Should We Sell Our Church Building?

spring 2012 015I know some of you have a love/hate relationship with your church buildings.  Your church’s floors may have asbestos in them and the roof may leak and the sanctuary is not wheelchair accessible.  Maybe you are secretly hoping for a strategically placed tornado.

Or maybe you should SELL your building?  Wouldn’t that make life easier?

Well, yes and no.  Selling your building might provide you with a big wad of cash to move to a better building or start a creative house church ministry.  Some of the churches I’ve studied did things like that successfully.  But there are other factors to consider:

  • Do you have a better idea about where you should meet?  If you’re thinking “coffee house”, consider whether your congregation will ever be able to sing together again.  If you’re thinking “rented store front”, remember that the landlord might kick you out (this once happened to Solomon’s Porch).
  • Could your building be put to better use while you are still using it?  For instance, are there non-profit groups or another congregation who could share it with you for a reasonable rate?
  • Remember that you have more than a building.  You also have a location.  Why did God put you in your neighborhood in the first place?  What was/is your mission on that particular peice of holy ground?
  • Instead of selling it, could you give your building to another church who really needs it?
  • If you sell it to the first buyer who comes along, such as a CVS franchise, as in this story, will the community be losing a beloved landmark?

I’m generally pretty hard-nosed about not letting buildings get in the way of ministry.  But I also believe buildings have a function, and I am still on the fence  about the Church cashing out its physical presence in our communities. (Have you ever tried to find a House Church to attend?  I have.  Never found it.)  There is something about church buildings that civilizes our world.  They remind us that humanity is about pursuing more than self-protection, money, sports and Kentucky Fried Chicken.

And the fact is that, except in some juicy locations, many church buildings are not worth nearly as much in dollars as you may think.

It might be time to sell your building and move to a location that better suits your church’s mission.  But first, you may want to read this article about an Episcopal church in Connecticut, where the Diocese is viewing a former church building as an asset, and has invited interested parties into conversation about how it might be used for the benefit of its community.

And in this story from Seattle, another Diocese transferred responsibility for the maintenance of a church building to a sister church, which oversees use of the space for a variety of community non-profit groups.

Church buildings are like congregations: loaded with the power to save your soul or drive you crazy– maybe both on the same day.  Proceed with caution.

6 responses to “Should We Sell Our Church Building?

  1. In one of my previous churches, well before I arrived, they built a new church, selling the old building.
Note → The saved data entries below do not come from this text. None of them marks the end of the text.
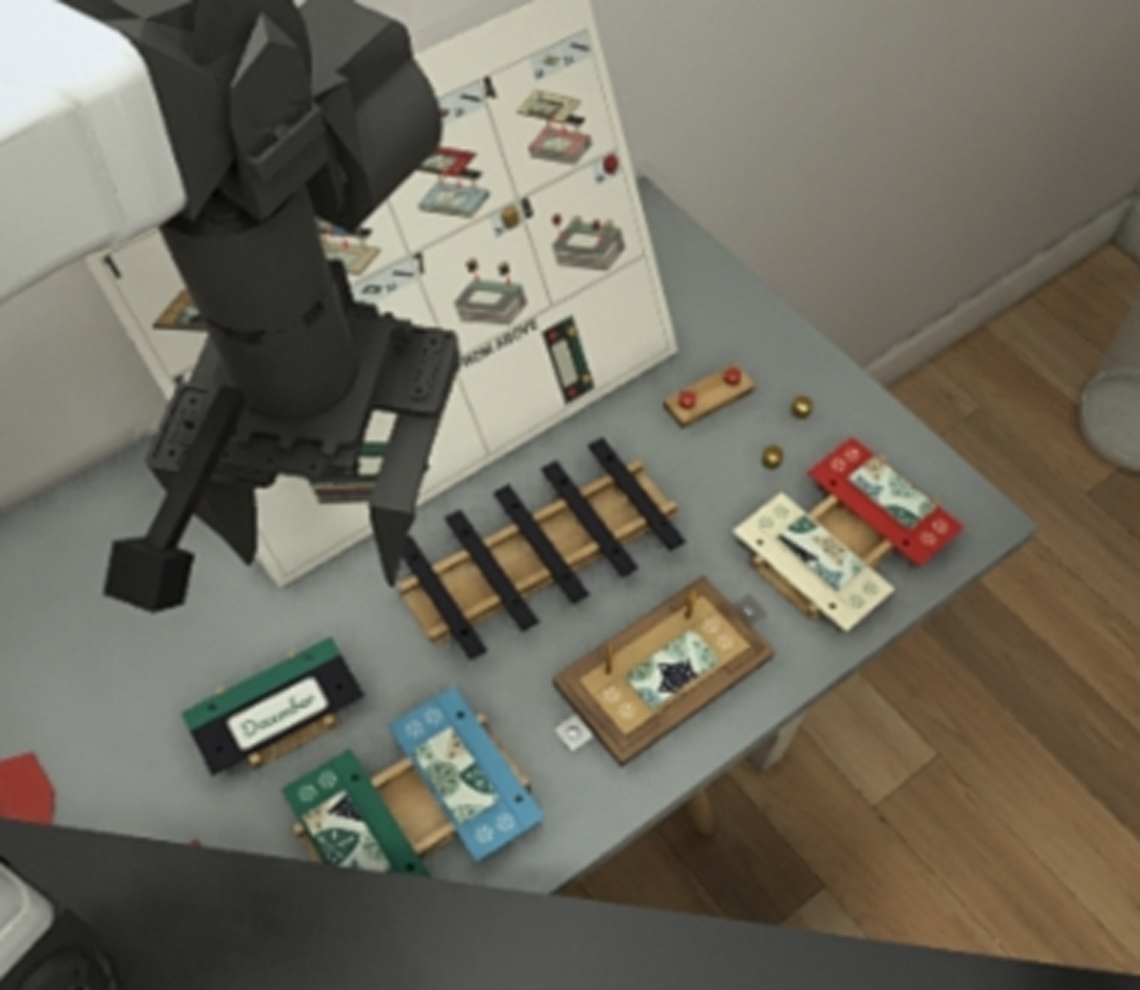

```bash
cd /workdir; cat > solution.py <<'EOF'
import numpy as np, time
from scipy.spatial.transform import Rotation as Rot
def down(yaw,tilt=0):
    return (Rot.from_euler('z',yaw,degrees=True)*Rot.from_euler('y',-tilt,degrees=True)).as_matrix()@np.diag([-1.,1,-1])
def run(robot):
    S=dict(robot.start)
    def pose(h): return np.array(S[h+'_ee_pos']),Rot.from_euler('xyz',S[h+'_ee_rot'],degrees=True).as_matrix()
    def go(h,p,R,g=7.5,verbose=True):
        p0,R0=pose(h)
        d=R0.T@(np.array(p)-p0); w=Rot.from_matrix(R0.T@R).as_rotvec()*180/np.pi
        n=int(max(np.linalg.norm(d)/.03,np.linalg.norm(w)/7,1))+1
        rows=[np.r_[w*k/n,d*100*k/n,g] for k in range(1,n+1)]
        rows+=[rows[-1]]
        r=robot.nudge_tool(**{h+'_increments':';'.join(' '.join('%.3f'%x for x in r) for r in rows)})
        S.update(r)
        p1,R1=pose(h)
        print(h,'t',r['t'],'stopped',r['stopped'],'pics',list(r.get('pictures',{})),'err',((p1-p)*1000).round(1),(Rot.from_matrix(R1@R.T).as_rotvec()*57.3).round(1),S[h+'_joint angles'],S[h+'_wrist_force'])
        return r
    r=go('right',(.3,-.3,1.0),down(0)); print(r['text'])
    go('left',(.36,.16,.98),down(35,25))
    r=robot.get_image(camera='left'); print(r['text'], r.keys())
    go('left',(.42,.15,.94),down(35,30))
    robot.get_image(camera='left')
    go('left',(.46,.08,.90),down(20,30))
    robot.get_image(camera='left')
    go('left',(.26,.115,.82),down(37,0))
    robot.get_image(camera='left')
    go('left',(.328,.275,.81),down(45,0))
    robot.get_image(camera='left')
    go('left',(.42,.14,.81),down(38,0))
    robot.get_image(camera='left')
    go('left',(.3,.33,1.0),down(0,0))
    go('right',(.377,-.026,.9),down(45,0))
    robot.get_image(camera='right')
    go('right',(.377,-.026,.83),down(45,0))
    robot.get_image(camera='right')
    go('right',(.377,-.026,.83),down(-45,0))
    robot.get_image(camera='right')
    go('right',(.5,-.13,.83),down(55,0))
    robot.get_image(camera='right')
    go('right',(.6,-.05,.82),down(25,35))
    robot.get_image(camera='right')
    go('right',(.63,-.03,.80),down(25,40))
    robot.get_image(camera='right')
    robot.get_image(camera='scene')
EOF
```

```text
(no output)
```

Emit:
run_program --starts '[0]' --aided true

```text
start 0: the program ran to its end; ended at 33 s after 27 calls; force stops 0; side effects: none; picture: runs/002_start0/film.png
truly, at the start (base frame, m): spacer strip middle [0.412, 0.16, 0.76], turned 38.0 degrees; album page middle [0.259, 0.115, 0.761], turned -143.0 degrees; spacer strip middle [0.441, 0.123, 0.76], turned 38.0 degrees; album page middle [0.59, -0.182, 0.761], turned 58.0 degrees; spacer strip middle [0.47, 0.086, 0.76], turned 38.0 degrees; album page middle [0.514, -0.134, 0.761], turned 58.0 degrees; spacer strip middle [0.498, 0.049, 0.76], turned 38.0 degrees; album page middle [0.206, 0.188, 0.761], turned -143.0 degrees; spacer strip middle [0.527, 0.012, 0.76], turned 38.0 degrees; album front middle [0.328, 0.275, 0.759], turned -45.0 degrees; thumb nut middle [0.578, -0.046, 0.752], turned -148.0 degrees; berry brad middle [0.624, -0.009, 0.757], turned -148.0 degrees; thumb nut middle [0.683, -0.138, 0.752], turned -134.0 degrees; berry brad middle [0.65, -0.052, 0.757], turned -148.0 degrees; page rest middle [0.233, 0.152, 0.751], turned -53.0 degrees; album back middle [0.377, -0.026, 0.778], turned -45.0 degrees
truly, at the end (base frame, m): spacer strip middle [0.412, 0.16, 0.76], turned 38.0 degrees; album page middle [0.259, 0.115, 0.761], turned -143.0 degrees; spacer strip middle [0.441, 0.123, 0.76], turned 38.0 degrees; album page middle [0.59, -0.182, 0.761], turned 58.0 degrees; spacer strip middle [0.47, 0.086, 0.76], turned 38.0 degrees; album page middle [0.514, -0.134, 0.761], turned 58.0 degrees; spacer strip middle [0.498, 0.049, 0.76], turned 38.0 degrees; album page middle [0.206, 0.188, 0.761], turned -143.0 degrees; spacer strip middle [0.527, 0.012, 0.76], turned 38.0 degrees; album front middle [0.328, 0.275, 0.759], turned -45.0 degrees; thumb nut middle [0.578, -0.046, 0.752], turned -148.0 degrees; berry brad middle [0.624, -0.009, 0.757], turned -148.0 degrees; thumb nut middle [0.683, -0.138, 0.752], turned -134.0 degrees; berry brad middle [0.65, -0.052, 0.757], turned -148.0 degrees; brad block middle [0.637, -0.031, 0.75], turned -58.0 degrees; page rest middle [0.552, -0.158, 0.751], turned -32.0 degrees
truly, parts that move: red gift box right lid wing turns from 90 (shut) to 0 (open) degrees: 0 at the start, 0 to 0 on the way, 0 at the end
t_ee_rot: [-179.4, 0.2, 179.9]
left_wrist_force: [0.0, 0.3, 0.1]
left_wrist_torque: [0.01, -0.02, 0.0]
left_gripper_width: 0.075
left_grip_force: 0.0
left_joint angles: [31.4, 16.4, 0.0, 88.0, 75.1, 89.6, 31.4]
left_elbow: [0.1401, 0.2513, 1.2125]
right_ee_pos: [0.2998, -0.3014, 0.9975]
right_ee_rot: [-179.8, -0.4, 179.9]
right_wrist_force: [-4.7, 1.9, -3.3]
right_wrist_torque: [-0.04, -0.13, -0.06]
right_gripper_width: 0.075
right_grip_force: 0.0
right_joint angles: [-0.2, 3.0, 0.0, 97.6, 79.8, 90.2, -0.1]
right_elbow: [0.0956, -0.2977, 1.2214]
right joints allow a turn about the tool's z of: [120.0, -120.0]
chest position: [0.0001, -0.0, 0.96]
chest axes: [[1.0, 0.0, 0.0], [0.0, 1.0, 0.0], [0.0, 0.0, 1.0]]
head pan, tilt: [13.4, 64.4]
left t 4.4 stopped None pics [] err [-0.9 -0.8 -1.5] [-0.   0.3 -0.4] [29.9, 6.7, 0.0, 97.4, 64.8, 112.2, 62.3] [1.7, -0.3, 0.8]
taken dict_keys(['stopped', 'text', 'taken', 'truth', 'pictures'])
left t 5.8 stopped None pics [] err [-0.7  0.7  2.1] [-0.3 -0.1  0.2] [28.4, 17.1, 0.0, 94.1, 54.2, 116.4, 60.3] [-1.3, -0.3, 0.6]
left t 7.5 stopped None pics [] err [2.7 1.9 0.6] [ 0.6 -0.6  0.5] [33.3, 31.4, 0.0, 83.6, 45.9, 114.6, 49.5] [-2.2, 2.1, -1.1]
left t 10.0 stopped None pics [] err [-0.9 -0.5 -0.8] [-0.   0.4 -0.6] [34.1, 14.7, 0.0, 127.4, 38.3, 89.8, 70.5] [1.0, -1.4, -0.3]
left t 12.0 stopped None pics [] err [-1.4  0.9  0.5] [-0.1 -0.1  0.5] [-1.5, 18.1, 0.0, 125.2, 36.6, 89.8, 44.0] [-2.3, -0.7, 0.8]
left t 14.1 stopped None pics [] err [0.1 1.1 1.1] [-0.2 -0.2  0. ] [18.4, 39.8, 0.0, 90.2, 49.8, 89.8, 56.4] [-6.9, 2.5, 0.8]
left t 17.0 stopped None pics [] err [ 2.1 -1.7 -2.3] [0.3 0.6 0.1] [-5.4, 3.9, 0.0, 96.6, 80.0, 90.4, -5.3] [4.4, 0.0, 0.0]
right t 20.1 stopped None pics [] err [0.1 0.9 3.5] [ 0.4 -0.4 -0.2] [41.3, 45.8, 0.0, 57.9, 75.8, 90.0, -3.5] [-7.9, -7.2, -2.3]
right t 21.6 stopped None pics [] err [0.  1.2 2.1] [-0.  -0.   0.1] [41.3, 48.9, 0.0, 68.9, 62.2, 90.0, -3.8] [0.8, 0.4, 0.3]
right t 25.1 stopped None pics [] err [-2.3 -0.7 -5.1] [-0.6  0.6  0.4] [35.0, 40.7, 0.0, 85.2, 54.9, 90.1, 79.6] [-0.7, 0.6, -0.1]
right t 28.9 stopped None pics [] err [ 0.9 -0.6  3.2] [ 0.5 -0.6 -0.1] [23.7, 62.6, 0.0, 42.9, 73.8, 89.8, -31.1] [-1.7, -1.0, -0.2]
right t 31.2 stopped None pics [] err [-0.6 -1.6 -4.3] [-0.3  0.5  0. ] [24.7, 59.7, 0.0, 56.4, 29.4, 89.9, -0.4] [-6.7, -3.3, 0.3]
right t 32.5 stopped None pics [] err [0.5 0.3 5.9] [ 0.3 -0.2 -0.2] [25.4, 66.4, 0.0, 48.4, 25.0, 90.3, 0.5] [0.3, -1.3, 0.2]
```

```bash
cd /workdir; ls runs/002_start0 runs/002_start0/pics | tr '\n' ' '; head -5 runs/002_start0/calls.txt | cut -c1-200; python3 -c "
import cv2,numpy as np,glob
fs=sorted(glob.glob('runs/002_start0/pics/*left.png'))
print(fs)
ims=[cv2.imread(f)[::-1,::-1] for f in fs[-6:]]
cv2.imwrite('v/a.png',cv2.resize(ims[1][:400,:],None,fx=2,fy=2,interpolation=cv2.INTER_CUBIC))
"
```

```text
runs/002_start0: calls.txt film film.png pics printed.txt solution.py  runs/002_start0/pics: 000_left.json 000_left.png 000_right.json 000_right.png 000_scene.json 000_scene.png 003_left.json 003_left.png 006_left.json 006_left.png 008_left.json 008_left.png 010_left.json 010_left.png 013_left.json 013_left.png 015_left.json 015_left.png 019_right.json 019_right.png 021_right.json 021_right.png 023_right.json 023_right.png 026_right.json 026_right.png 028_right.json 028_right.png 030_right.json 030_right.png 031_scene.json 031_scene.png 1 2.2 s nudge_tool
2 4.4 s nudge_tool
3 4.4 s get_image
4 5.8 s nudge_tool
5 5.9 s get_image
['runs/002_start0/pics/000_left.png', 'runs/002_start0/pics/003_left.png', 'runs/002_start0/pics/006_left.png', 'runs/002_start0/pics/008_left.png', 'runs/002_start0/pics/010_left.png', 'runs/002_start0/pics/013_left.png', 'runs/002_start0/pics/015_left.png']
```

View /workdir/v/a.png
It was made into apartments and not kept up well. It was on the main drag and the members had to pass it constantly. All of them wished they had burned the building down before selling the land. It was still an eyesore and brought many to tears. It takes a LOT of thought and vision to sell a church building.

  2. Good point, Wayne. Demolition is another option and sometimes a necessary one. I have interviewed one church that took this painful step not only to spare their own pain, but to spare the judicatory level from having to do it later.

  3. Michael Murray

    Thank you for raising this issue and beginning to identify possible options going forward. A great many sessions and congregations need, it seems to me, to be having this conversation. Knowing that there are numerous options for “a way forward” might provide the stimulus and courage to raise the issue.

  4. Thanks for writing, Michael. That is the whole premise of my work and there are already a lot of creative churches out there trying new things that the rest of us can learn from. But unless we start those scary conversations, nothing new can happen.

  5. The congregation I was serving had dwindled to eight members. We left our building in December and started worshiping at a neighboring church because we couldn’t afford to pay the cost of heating that large space. We investigated listing the building for sale through a real estate agent and were told that it could take a very long time to sell and would probably not bring in very much money. We were planning to have an auction to dispose of the contents, and we decided to include the real estate in the auction. It’s in a very small town, on a residential street, needed a new roof, and was not accessible. Someone did buy it for $30,000 at the auction, which was held during Holy Week. We have no idea what they’re going to do with it.

    Not long after that, the congregation, which had talked about using the resources from the auction to continue on as a congregation without a building, decided to close.

    I like the possibilities in being a congregation without a building, and I underestimated how emotionally difficult that would be for the members.

  6. Thanks for your story, Jeanny. On one level we can be matter-of-fact about the possibility of selling a building, but on another level, it is for many people like the death of a loved one. Some people grew up attaching their faith to a place, just as we hold meaning in our birth places. Maybe in the future, Christians will root ourselves in different ways, like the Jews in exile did.